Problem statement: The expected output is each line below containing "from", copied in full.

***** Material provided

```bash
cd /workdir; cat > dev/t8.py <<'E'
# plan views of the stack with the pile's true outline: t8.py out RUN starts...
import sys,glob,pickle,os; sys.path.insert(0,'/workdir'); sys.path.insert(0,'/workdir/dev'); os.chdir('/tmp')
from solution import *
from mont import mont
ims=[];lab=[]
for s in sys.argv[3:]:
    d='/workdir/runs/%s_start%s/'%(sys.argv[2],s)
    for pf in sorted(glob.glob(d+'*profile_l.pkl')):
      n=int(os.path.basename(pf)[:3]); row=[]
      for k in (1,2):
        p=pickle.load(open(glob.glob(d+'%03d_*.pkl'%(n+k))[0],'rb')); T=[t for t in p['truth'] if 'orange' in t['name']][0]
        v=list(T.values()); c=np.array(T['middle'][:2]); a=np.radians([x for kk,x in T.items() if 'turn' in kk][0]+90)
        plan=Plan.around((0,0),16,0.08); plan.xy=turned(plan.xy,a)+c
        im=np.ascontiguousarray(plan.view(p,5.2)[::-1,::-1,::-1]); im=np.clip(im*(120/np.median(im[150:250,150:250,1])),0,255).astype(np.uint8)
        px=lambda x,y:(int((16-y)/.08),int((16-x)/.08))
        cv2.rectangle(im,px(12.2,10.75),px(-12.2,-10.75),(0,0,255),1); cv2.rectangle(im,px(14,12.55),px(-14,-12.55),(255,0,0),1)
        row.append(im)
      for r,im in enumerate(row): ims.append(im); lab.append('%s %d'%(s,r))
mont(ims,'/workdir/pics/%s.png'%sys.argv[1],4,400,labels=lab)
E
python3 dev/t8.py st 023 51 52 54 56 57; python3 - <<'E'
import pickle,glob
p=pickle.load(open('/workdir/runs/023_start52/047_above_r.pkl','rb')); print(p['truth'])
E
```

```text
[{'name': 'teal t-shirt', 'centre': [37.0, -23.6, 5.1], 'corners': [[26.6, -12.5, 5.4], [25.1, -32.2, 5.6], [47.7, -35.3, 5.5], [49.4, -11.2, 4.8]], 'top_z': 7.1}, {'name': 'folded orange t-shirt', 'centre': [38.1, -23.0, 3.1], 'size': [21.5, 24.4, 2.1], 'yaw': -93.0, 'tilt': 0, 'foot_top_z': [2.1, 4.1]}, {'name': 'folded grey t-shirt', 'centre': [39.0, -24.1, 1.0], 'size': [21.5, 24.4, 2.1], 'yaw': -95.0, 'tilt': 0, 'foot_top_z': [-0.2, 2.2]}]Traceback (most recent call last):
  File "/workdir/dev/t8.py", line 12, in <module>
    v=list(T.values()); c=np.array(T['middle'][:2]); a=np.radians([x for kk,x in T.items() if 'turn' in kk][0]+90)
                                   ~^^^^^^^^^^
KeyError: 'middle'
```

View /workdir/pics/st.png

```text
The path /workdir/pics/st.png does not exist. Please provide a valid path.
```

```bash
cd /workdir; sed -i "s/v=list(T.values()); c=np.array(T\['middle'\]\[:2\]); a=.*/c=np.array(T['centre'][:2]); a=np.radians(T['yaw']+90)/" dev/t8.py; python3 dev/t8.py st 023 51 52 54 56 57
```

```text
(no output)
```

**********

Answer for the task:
from solution import *
from mont import mont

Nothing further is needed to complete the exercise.